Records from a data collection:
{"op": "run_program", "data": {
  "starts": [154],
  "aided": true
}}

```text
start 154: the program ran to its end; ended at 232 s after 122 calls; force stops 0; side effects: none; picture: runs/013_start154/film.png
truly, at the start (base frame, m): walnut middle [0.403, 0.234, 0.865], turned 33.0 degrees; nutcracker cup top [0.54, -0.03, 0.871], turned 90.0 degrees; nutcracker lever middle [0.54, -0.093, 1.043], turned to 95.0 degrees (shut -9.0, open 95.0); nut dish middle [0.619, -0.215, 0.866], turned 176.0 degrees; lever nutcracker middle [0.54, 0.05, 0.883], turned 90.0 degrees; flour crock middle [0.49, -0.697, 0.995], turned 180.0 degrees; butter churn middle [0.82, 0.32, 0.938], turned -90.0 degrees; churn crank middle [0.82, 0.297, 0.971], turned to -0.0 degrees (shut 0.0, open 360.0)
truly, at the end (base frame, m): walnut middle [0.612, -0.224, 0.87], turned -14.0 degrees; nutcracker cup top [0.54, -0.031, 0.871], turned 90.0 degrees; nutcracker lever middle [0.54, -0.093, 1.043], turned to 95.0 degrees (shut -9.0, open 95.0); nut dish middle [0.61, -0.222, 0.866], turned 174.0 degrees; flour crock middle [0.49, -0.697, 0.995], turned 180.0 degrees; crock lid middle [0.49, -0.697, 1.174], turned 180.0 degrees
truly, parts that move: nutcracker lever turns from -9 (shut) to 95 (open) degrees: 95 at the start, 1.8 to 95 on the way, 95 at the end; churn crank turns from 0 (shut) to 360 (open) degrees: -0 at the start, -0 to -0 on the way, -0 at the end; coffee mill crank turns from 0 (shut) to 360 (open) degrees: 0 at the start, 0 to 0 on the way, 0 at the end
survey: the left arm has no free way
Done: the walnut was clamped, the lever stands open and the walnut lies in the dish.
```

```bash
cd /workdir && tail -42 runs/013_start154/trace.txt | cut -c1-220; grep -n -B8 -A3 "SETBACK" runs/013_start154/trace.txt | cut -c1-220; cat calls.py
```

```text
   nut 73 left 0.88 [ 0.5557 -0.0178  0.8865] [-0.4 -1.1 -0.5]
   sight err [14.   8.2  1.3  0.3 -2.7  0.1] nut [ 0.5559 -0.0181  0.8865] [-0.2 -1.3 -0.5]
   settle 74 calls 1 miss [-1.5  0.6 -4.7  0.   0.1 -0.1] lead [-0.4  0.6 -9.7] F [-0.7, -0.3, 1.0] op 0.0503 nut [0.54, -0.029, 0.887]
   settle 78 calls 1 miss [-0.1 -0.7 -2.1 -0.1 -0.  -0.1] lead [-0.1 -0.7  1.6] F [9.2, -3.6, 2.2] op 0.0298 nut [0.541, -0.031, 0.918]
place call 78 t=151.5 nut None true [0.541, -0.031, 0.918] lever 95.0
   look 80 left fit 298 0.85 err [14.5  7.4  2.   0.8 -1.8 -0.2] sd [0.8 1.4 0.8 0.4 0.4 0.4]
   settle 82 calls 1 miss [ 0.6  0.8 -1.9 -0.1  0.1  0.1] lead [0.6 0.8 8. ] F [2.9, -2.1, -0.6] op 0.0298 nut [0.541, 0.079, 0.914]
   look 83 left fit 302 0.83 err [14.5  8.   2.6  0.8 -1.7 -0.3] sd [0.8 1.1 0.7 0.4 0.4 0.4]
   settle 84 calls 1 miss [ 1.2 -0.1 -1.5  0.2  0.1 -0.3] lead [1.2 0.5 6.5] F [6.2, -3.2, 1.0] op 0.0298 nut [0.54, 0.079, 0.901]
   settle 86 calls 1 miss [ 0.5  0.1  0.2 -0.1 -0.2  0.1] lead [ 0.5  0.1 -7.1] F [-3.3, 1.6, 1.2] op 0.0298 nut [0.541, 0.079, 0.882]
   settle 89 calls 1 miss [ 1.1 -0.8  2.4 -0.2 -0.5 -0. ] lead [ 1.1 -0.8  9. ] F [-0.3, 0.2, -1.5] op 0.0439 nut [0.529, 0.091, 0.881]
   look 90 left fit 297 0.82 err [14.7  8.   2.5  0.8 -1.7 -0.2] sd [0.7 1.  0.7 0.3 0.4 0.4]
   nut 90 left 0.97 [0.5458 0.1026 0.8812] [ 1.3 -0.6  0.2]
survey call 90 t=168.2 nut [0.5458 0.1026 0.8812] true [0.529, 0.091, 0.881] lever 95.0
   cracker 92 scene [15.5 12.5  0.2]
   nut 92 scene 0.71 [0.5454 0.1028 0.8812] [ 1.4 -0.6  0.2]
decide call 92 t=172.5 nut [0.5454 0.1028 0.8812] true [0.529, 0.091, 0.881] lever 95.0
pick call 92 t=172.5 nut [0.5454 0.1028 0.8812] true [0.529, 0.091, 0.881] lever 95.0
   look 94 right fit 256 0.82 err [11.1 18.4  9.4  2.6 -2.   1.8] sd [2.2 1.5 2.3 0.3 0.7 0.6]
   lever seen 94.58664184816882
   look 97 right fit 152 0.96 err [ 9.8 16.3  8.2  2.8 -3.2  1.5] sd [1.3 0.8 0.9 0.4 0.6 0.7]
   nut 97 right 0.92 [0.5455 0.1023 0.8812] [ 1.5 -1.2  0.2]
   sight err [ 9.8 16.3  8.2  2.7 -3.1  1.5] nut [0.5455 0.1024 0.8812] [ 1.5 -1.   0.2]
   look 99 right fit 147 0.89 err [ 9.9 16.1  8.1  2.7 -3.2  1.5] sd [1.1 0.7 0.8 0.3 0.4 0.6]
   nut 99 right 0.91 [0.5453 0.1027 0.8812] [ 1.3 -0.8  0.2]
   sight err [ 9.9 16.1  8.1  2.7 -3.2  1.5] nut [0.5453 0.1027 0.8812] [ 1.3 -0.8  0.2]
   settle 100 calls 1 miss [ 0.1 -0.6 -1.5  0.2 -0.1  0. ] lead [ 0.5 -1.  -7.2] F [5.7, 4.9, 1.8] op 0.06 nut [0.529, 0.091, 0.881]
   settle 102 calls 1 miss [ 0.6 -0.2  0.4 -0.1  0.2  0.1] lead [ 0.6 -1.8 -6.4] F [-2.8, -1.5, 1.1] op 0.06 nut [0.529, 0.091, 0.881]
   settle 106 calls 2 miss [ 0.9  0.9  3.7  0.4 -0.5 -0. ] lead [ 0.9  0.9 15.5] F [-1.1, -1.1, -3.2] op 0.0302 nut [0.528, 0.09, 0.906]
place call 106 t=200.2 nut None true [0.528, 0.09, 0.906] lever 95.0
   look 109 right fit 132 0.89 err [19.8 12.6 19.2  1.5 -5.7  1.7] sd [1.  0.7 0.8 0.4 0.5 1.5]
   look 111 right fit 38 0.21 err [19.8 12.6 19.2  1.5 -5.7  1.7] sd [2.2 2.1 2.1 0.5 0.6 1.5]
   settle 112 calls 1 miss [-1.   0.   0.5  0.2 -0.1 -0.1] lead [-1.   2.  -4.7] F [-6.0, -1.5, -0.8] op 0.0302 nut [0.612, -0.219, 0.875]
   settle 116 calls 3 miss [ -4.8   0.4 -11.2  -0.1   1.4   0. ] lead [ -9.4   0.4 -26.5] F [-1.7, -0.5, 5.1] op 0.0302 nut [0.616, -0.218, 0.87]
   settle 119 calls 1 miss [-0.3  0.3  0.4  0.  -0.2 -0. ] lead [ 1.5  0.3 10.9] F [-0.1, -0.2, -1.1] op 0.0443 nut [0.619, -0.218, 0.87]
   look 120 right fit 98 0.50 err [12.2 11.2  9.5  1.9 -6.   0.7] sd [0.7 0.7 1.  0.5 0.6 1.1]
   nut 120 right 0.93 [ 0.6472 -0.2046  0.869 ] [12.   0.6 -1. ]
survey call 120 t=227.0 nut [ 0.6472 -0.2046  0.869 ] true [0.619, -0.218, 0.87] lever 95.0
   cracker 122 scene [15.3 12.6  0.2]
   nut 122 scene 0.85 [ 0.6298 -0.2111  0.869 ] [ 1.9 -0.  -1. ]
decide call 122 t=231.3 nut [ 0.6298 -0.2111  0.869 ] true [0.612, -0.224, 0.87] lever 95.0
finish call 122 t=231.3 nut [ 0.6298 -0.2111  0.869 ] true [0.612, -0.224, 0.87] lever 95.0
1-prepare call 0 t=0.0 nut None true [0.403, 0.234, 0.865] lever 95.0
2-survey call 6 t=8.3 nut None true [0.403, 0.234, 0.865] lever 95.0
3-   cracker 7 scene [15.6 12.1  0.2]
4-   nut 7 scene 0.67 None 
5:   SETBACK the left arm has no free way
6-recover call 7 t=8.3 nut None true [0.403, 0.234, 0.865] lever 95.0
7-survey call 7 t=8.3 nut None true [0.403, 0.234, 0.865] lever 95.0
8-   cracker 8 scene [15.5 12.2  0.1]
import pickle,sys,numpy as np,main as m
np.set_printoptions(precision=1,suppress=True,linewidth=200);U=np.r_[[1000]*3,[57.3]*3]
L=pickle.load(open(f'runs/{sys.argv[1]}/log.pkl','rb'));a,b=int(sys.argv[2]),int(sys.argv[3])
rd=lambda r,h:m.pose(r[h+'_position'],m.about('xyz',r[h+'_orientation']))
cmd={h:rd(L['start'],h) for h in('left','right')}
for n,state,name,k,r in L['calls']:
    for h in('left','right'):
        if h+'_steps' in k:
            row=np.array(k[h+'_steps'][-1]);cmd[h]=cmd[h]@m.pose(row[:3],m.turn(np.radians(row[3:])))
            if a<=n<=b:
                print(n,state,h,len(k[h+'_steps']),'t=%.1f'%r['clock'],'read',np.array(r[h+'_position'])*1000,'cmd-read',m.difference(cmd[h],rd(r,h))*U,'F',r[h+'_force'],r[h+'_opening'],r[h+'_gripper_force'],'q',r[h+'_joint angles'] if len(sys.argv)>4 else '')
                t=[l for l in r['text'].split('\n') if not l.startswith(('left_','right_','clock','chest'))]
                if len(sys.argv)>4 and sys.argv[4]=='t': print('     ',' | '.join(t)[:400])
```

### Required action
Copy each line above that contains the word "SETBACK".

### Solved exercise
cd /workdir && tail -42 runs/013_start154/trace.txt | cut -c1-220; grep -n -B8 -A3 "SETBACK" runs/013_start154/trace.txt | cut -c1-220; cat calls.py
5:   SETBACK the left arm has no free way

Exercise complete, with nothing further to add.